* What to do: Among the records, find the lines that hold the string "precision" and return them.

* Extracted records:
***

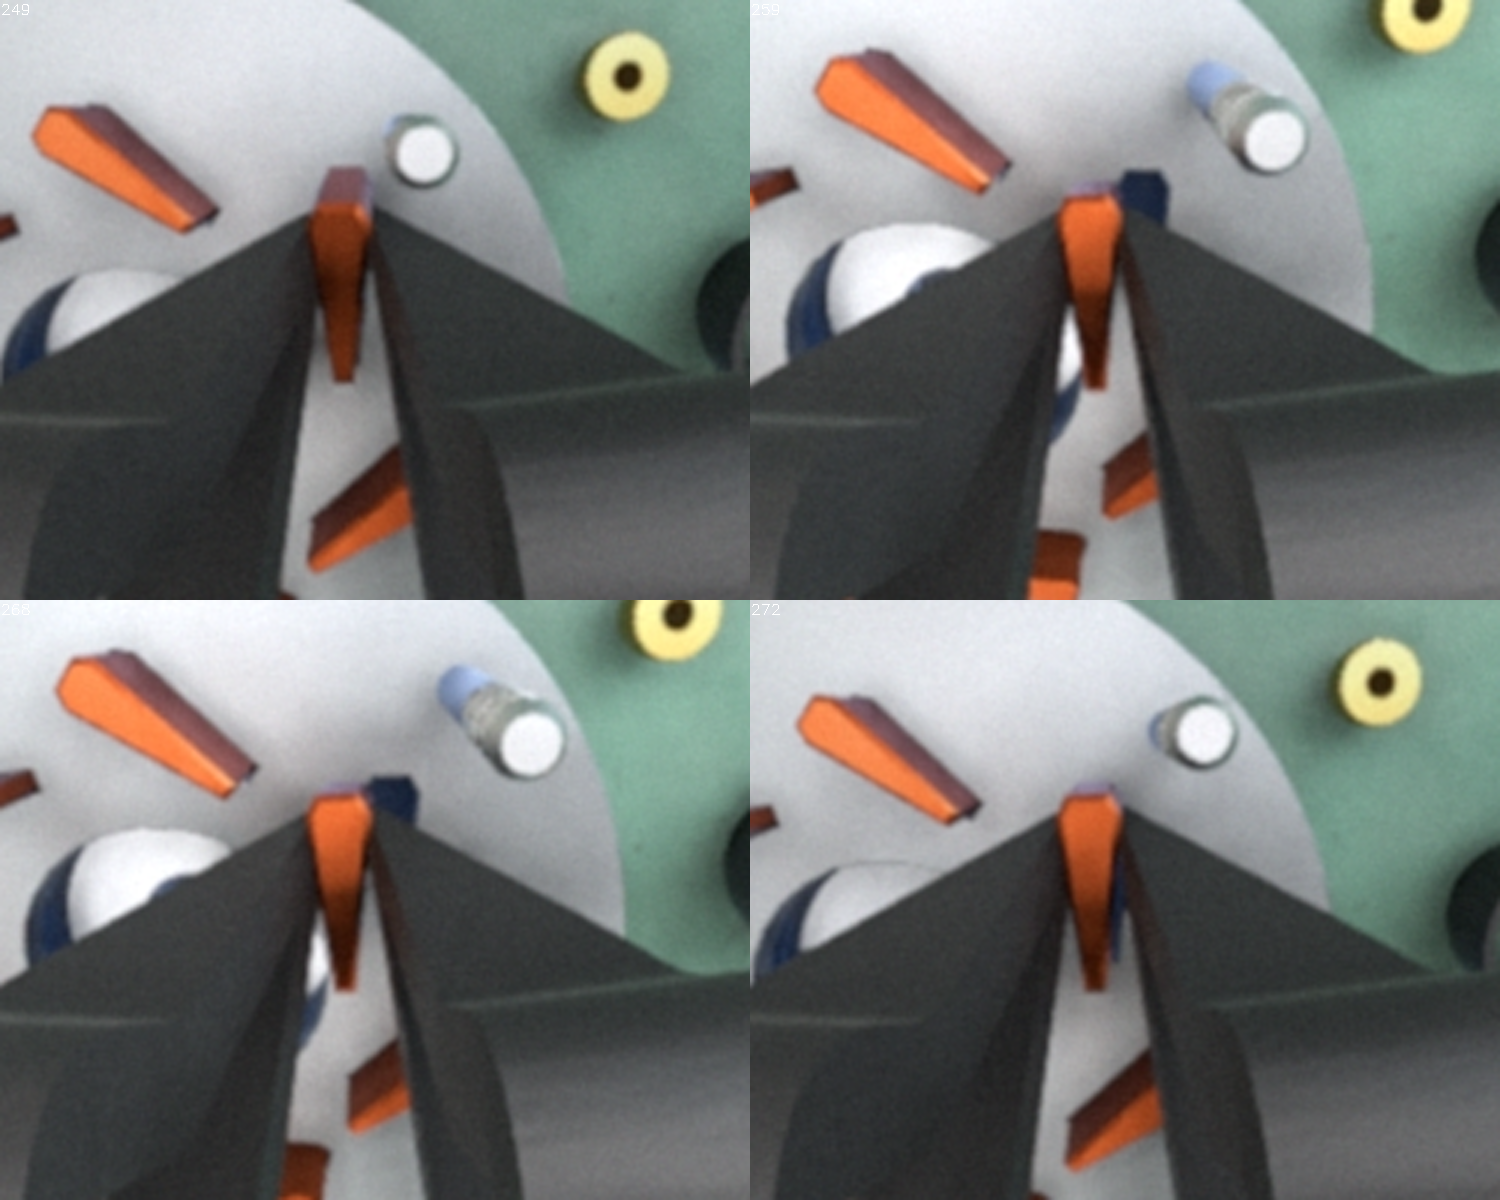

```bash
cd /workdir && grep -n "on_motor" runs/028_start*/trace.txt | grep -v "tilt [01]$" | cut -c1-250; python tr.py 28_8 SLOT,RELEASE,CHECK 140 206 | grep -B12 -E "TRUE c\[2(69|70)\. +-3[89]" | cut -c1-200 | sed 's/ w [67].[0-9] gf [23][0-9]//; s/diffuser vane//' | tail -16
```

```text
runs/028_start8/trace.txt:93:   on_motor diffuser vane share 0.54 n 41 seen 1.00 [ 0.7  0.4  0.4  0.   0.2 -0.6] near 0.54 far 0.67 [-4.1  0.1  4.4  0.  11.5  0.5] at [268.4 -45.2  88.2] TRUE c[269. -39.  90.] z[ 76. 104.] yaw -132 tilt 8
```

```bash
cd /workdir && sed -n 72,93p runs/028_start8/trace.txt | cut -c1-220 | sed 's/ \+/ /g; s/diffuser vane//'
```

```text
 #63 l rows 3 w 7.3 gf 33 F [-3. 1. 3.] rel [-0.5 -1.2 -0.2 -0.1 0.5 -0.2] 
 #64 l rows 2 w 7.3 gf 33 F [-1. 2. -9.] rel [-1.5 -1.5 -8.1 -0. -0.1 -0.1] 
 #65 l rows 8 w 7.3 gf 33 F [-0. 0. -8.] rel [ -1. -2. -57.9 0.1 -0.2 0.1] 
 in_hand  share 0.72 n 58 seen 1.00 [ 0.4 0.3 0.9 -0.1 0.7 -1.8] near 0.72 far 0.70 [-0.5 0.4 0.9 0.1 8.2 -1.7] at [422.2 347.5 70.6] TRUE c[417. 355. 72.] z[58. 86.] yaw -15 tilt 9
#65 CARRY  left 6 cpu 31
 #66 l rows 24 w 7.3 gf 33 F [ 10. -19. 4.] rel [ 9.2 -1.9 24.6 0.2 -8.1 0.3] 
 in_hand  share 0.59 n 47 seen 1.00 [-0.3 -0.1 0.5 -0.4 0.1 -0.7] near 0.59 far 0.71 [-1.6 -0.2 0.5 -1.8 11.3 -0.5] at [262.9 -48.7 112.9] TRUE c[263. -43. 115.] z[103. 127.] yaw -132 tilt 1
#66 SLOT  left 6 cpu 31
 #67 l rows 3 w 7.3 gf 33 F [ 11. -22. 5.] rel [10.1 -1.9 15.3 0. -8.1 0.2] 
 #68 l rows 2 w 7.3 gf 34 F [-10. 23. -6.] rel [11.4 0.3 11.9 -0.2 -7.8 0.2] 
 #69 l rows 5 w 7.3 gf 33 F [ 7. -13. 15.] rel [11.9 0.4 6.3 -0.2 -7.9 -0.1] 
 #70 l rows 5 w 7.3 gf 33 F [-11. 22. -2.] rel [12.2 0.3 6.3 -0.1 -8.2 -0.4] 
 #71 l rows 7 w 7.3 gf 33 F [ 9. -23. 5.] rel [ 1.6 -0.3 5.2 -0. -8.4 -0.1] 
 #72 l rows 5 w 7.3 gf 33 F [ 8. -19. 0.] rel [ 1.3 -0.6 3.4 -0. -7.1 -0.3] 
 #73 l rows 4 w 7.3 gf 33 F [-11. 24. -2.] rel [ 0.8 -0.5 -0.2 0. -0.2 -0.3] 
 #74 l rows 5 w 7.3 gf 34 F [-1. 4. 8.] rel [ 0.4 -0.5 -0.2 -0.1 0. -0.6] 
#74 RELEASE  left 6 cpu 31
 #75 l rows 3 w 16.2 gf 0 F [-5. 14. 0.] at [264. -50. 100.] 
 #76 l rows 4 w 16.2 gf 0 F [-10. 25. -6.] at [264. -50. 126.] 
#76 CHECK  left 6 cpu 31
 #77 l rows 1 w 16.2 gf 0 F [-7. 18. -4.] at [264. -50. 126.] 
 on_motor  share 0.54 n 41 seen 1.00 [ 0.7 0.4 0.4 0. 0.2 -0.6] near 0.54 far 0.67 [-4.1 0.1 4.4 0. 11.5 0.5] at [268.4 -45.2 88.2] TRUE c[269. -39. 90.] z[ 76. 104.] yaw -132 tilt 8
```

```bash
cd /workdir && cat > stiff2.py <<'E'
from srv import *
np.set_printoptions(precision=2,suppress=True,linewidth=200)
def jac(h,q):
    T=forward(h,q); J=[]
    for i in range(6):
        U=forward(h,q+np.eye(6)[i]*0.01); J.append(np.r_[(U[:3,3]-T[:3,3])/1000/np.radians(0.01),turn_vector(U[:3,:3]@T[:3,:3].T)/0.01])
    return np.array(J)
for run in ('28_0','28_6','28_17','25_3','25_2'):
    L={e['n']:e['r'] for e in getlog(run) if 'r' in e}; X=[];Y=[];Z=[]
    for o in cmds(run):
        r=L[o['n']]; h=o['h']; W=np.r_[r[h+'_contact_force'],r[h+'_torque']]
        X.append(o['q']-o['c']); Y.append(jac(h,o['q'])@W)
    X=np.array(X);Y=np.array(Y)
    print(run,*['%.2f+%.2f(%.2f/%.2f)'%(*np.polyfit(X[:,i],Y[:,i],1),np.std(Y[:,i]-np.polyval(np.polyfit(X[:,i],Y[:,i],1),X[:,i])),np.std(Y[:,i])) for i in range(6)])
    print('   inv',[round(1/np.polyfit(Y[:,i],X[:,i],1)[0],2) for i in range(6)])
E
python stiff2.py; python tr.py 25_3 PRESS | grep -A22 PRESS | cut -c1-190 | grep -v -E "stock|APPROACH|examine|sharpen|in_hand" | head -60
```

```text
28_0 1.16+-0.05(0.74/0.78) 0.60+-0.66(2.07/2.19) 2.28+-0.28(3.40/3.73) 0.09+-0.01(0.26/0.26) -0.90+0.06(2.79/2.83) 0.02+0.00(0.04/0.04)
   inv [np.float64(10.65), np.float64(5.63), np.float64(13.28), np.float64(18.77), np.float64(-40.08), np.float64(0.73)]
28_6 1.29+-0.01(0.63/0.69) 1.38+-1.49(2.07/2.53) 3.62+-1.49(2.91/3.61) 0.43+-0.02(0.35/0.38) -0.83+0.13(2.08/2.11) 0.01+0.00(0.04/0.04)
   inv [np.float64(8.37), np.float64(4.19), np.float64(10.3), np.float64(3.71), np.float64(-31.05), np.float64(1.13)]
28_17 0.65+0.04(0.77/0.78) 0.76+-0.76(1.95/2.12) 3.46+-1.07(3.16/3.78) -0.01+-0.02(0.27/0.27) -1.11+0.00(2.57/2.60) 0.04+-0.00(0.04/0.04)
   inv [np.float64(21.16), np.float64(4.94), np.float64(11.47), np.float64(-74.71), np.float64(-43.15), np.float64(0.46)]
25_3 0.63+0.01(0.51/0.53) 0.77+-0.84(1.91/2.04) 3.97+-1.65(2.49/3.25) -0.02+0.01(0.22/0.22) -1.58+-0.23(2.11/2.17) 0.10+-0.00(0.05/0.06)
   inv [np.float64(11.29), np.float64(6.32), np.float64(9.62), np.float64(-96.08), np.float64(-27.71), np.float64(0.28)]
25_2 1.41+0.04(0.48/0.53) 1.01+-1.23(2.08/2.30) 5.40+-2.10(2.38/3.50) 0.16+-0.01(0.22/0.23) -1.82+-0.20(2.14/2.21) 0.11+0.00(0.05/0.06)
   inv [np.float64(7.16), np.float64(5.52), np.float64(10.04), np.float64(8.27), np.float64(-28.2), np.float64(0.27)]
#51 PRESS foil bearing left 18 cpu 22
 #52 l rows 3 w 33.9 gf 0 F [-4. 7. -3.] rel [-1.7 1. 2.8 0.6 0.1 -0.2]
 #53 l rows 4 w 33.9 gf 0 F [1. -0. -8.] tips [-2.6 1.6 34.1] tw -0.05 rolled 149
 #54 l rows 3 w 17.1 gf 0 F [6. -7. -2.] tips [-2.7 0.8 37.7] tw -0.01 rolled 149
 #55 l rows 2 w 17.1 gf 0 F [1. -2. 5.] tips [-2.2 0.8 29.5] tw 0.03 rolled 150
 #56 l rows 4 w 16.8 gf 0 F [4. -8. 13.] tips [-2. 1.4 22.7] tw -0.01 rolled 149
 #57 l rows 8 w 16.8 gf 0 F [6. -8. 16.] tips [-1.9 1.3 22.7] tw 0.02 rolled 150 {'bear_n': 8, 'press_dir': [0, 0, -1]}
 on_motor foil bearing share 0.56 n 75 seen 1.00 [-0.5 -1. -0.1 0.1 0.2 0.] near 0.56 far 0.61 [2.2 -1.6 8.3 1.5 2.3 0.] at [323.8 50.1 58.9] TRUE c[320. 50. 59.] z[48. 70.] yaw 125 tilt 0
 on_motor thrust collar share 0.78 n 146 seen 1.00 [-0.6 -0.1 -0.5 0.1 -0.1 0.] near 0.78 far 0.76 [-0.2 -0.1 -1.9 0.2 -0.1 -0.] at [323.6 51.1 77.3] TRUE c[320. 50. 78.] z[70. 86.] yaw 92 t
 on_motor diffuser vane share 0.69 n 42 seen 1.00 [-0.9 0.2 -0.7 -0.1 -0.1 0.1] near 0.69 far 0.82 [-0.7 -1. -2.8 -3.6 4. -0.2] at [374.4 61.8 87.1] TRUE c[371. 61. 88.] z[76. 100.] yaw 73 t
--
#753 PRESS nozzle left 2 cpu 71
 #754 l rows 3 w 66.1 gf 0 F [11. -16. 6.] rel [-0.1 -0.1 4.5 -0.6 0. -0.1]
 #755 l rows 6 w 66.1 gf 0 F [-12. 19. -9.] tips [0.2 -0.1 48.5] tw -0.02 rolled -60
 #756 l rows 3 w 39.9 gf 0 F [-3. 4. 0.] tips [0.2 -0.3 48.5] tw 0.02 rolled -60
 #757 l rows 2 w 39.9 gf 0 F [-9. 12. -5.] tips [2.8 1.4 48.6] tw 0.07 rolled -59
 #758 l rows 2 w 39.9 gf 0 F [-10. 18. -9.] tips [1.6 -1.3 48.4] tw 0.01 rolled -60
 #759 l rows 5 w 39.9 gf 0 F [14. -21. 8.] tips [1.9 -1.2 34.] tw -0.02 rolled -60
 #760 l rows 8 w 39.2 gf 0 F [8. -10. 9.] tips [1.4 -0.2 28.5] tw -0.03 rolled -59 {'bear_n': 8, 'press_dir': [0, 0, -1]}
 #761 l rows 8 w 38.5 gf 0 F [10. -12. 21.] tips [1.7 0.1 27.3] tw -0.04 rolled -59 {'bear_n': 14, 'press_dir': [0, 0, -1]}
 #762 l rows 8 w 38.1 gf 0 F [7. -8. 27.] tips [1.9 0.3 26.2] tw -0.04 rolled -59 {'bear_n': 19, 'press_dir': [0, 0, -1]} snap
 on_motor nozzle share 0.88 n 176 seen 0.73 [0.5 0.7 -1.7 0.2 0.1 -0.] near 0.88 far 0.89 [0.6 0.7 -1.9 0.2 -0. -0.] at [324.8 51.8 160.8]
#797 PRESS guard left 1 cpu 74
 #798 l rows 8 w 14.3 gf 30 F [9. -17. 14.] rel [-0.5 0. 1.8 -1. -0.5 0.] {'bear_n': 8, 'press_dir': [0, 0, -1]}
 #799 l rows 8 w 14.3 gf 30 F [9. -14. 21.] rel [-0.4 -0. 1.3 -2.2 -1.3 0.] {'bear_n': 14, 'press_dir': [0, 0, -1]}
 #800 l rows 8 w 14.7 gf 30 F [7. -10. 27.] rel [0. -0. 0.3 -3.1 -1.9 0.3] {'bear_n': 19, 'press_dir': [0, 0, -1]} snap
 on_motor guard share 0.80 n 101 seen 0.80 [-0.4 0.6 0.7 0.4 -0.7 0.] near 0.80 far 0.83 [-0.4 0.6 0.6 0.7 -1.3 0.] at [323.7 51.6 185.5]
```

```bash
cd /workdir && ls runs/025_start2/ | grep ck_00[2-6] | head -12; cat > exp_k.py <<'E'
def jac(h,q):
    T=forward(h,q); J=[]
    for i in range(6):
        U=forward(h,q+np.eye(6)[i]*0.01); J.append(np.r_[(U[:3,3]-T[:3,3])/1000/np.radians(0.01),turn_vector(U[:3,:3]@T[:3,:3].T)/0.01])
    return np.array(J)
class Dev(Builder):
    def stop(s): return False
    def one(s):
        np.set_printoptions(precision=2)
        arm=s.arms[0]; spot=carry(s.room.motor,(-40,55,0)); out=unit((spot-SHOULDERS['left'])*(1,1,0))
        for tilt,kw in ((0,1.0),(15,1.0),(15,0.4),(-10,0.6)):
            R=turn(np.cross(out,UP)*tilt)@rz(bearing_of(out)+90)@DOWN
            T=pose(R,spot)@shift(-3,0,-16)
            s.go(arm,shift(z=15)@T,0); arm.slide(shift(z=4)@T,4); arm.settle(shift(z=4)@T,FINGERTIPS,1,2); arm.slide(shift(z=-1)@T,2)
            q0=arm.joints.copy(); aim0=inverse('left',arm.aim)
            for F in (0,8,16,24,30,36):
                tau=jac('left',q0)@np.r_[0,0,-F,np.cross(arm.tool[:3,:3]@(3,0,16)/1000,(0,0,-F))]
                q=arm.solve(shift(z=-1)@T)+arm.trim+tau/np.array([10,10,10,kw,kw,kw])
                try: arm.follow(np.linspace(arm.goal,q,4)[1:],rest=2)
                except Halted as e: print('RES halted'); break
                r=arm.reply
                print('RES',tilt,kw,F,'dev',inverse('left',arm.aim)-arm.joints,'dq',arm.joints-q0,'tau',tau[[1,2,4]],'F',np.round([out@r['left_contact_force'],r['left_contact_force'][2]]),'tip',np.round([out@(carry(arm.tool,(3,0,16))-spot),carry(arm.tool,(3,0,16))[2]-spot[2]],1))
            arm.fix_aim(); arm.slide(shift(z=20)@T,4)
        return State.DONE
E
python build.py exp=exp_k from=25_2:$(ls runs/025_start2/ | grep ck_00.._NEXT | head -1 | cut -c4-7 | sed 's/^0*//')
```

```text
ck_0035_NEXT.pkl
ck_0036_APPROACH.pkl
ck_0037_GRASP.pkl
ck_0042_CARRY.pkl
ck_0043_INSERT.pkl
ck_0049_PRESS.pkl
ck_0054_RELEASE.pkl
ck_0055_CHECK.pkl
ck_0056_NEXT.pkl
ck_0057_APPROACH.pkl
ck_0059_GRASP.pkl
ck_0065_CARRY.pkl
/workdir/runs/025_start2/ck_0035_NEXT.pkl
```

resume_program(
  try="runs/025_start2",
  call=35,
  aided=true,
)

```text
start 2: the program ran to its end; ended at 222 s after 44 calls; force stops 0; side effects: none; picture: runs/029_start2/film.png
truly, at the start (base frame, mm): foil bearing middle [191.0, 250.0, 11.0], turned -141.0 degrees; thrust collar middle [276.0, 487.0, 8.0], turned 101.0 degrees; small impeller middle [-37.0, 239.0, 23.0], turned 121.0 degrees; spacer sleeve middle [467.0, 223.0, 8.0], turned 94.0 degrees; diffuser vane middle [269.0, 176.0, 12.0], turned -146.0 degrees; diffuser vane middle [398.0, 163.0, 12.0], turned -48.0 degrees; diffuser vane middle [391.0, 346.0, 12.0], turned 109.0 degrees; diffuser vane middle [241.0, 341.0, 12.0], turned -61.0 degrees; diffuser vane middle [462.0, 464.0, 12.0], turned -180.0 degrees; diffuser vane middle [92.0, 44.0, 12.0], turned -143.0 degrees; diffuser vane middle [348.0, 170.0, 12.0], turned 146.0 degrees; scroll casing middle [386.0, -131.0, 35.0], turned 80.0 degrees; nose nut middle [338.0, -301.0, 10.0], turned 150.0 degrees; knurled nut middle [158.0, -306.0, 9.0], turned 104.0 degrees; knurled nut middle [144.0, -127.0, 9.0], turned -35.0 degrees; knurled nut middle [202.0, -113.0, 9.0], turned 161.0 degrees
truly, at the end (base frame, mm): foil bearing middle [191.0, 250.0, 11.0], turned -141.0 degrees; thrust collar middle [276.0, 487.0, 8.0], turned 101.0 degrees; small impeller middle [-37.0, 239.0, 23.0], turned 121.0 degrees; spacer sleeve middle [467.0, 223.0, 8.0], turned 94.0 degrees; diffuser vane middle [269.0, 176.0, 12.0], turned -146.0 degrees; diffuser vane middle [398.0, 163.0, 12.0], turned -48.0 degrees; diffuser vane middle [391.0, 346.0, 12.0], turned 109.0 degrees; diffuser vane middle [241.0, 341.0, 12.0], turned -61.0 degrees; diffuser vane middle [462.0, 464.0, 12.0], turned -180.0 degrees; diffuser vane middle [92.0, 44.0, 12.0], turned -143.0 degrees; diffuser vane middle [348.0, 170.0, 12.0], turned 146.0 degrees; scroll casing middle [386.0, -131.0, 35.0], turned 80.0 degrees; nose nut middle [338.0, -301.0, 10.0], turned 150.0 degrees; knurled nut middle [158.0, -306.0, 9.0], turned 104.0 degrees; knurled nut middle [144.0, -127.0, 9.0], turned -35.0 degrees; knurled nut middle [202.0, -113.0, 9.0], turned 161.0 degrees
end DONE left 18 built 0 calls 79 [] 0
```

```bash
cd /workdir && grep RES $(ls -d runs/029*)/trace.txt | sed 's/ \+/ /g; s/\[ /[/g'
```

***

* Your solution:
np.set_printoptions(precision=2,suppress=True,linewidth=200)
        np.set_printoptions(precision=2)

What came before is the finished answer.